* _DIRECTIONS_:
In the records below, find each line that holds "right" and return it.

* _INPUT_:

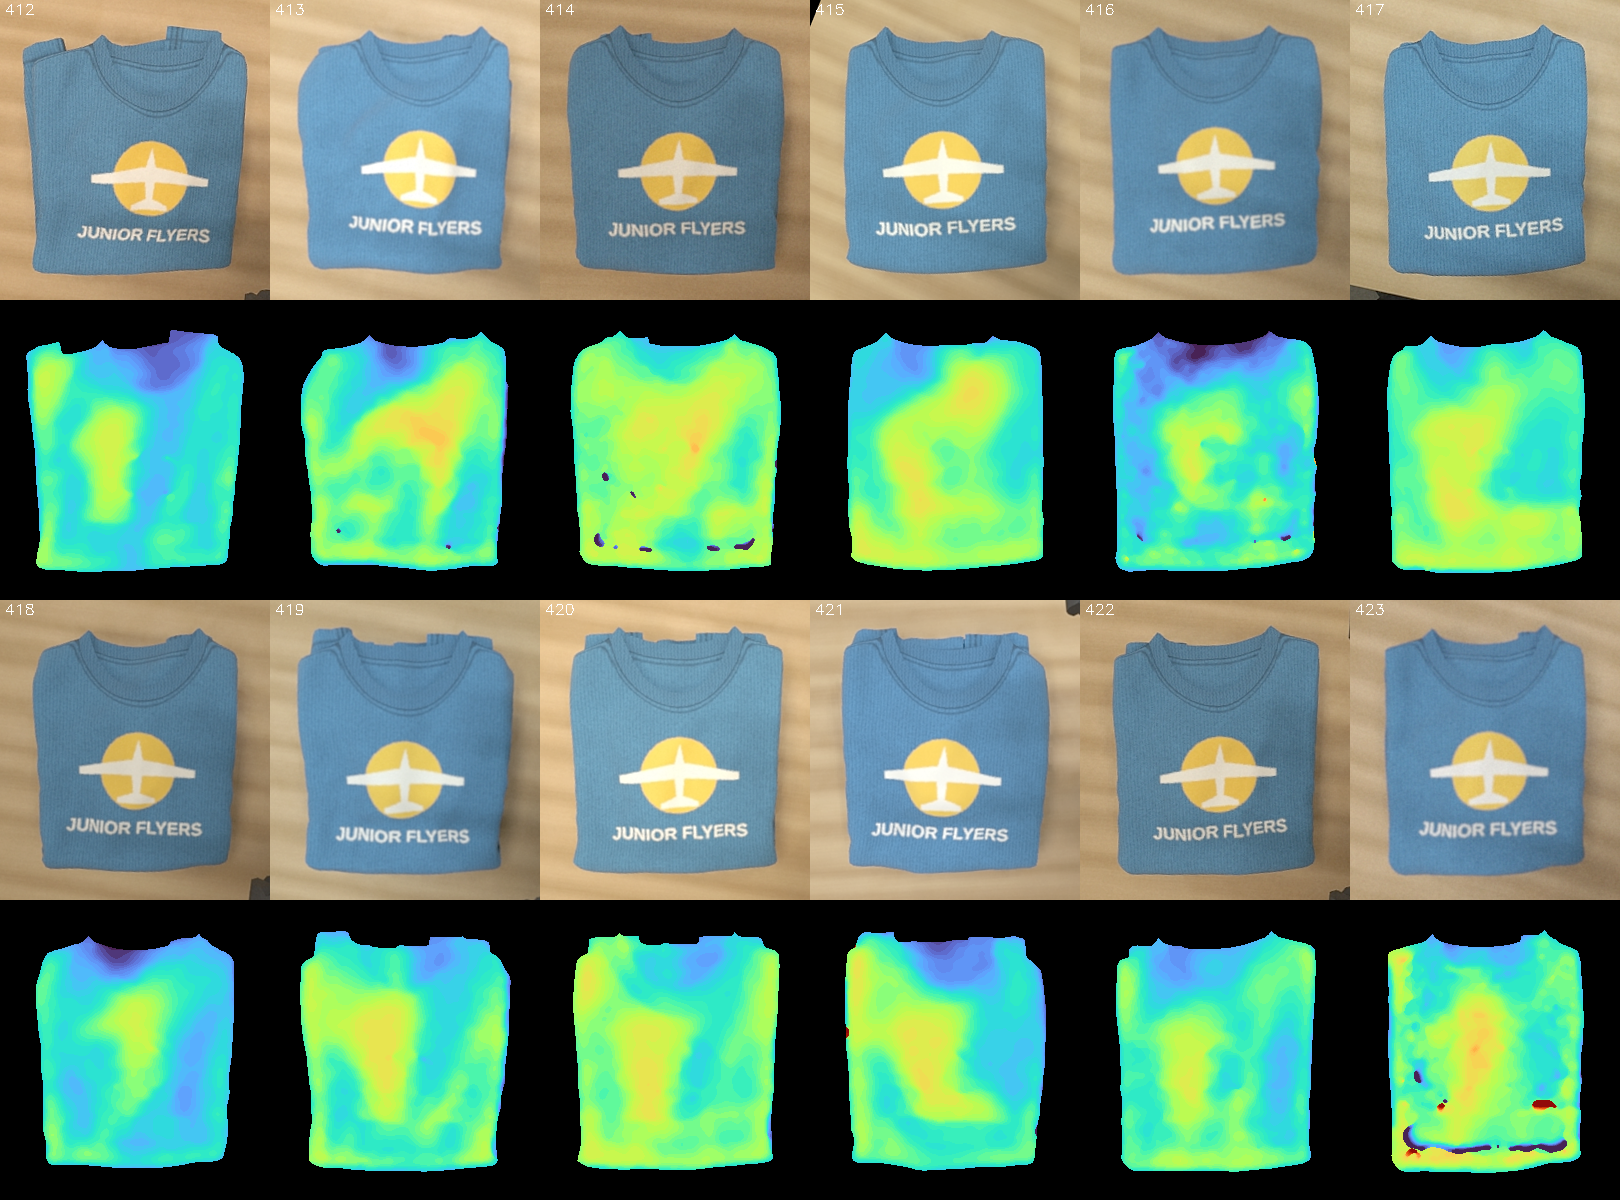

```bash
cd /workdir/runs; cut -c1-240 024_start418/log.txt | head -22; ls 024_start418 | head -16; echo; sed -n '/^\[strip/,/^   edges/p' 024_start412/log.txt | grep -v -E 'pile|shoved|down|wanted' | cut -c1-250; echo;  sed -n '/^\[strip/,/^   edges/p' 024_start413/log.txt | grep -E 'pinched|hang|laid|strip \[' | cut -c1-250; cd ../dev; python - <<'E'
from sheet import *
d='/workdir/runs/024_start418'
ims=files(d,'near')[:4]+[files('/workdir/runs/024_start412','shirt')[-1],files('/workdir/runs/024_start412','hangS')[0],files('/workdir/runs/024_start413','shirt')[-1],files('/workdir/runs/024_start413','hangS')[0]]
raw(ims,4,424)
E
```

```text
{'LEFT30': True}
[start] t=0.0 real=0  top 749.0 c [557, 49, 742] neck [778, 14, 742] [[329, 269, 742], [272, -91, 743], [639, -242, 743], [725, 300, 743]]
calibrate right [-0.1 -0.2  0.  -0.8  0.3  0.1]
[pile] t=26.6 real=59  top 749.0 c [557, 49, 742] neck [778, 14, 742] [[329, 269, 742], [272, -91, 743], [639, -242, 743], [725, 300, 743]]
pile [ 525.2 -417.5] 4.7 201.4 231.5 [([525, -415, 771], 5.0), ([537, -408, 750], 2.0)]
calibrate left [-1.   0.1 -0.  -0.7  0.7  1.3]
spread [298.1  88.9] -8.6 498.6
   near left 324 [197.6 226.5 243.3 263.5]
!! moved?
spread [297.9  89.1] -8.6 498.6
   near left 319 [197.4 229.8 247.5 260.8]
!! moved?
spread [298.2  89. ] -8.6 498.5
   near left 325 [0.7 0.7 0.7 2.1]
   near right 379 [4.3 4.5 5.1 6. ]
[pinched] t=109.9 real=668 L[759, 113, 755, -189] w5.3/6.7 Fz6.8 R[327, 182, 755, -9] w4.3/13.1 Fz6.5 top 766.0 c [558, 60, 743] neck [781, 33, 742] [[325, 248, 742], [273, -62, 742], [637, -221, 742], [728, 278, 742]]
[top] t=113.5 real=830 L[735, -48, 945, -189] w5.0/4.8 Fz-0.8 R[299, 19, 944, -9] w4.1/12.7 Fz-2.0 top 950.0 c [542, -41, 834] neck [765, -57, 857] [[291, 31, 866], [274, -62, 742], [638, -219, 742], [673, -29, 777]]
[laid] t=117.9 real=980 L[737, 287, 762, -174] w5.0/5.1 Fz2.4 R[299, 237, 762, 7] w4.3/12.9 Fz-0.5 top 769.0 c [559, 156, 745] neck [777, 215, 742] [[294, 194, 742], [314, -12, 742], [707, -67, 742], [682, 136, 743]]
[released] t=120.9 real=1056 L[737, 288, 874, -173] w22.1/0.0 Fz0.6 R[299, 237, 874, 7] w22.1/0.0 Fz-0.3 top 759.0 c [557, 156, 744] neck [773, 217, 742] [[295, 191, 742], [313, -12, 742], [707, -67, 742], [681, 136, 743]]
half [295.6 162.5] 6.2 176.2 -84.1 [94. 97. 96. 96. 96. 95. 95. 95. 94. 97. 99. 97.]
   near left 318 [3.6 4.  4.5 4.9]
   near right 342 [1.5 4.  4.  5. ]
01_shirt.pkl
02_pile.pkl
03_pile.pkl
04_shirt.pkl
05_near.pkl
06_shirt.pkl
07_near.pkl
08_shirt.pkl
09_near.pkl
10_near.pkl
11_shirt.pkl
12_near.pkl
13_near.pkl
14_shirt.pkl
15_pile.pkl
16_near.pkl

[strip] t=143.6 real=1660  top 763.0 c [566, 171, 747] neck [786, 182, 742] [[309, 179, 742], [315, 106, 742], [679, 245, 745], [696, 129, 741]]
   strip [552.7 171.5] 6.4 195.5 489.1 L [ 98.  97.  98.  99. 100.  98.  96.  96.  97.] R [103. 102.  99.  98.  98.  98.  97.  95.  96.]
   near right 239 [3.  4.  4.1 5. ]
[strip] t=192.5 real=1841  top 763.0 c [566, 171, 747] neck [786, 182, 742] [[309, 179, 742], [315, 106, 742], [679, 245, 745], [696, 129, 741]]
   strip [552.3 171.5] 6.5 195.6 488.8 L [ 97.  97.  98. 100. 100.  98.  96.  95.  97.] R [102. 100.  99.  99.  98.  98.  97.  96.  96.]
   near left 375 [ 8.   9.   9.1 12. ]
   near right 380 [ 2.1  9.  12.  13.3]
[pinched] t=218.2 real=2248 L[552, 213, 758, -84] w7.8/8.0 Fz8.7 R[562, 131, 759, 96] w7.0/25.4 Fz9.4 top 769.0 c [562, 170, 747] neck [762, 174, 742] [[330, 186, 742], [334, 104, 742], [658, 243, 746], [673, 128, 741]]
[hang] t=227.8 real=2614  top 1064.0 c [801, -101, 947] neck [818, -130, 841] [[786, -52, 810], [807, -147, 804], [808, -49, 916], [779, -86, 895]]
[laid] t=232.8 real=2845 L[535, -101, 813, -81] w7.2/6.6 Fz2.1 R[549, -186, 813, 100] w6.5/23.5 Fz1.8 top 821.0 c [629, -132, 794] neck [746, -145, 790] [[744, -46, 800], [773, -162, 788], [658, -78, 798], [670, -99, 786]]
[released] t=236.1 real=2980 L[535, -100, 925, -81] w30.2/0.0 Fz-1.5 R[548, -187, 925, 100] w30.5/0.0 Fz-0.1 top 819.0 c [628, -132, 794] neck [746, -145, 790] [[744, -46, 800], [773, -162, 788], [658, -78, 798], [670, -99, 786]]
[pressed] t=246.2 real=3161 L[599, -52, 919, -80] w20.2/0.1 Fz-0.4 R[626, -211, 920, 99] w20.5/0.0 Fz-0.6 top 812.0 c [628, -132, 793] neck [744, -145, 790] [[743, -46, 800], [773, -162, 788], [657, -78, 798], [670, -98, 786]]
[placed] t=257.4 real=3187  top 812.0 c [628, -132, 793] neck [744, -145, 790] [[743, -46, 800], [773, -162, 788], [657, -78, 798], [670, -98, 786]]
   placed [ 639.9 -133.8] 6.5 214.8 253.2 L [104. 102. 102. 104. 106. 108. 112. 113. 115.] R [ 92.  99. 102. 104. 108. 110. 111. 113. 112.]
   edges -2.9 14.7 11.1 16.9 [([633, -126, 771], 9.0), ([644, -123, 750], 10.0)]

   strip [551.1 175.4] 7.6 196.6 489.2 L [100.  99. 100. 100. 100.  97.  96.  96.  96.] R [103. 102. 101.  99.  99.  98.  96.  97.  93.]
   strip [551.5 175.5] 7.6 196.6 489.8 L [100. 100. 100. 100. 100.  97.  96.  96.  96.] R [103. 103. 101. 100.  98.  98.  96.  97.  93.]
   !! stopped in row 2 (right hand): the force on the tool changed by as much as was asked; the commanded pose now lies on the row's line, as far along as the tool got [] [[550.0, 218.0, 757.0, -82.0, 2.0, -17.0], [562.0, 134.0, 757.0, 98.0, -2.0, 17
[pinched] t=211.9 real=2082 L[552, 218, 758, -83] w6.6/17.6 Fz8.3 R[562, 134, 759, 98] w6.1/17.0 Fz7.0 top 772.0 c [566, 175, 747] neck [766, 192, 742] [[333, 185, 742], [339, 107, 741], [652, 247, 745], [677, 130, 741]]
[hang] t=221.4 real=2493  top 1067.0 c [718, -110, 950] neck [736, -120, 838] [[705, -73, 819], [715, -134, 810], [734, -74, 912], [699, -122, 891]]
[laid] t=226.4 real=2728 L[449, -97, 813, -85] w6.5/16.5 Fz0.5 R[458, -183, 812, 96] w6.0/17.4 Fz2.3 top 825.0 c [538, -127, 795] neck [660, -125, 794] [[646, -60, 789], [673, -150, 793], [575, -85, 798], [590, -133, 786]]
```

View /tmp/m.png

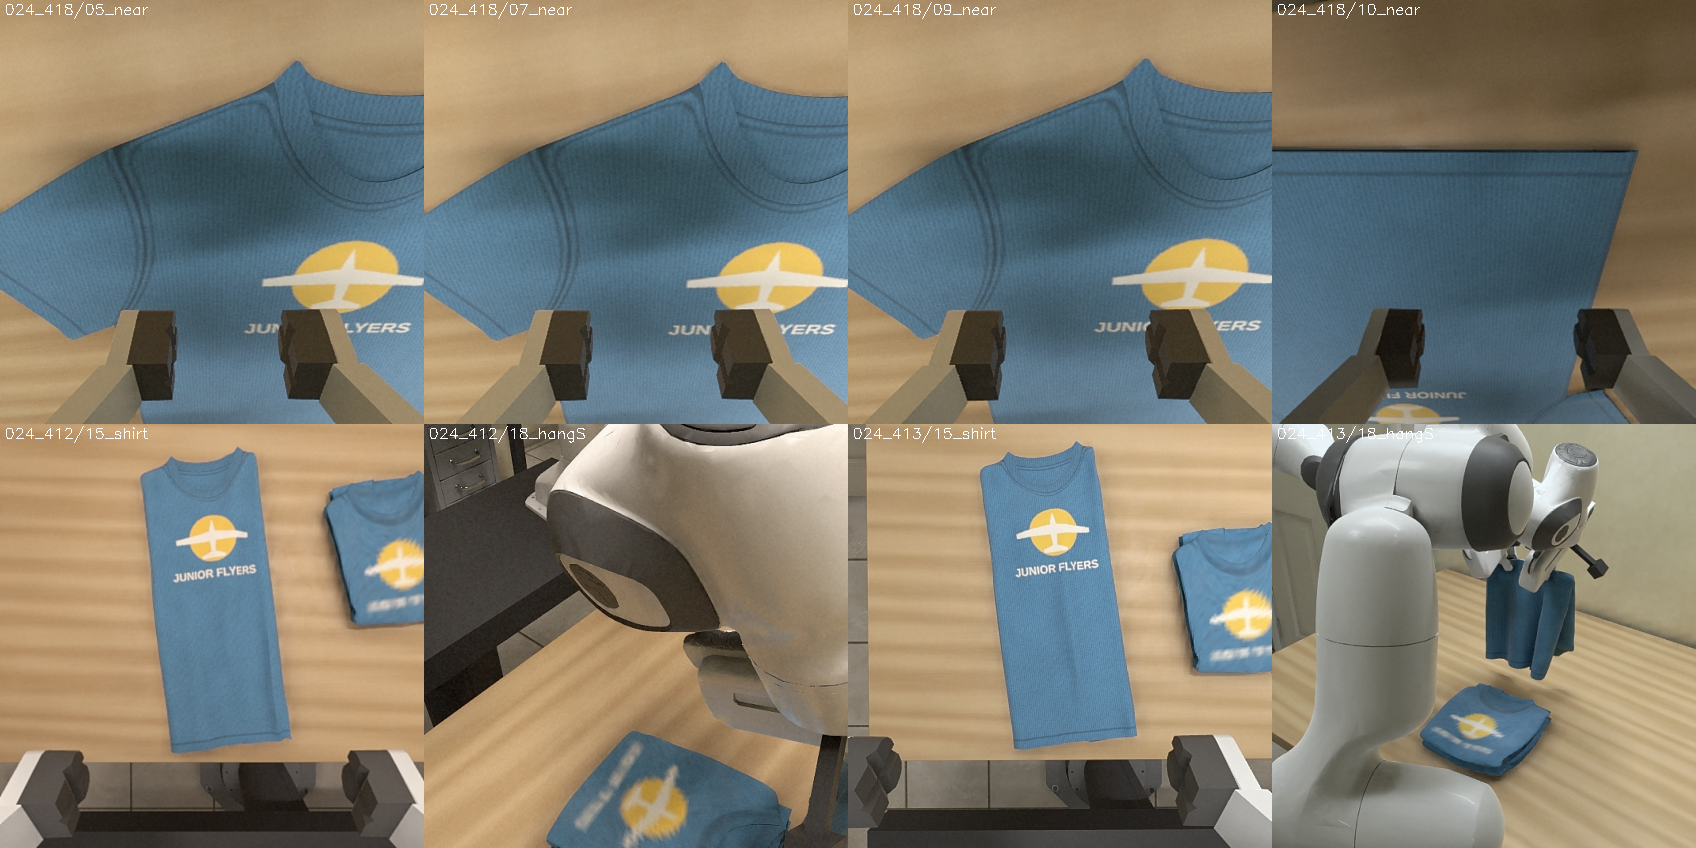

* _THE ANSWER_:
calibrate right [-0.1 -0.2  0.  -0.8  0.3  0.1]
   near right 379 [4.3 4.5 5.1 6. ]
   near right 342 [1.5 4.  4.  5. ]
   near right 239 [3.  4.  4.1 5. ]
   near right 380 [ 2.1  9.  12.  13.3]
   !! stopped in row 2 (right hand): the force on the tool changed by as much as was asked; the commanded pose now lies on the row's line, as far along as the tool got [] [[550.0, 218.0, 757.0, -82.0, 2.0, -17.0], [562.0, 134.0, 757.0, 98.0, -2.0, 17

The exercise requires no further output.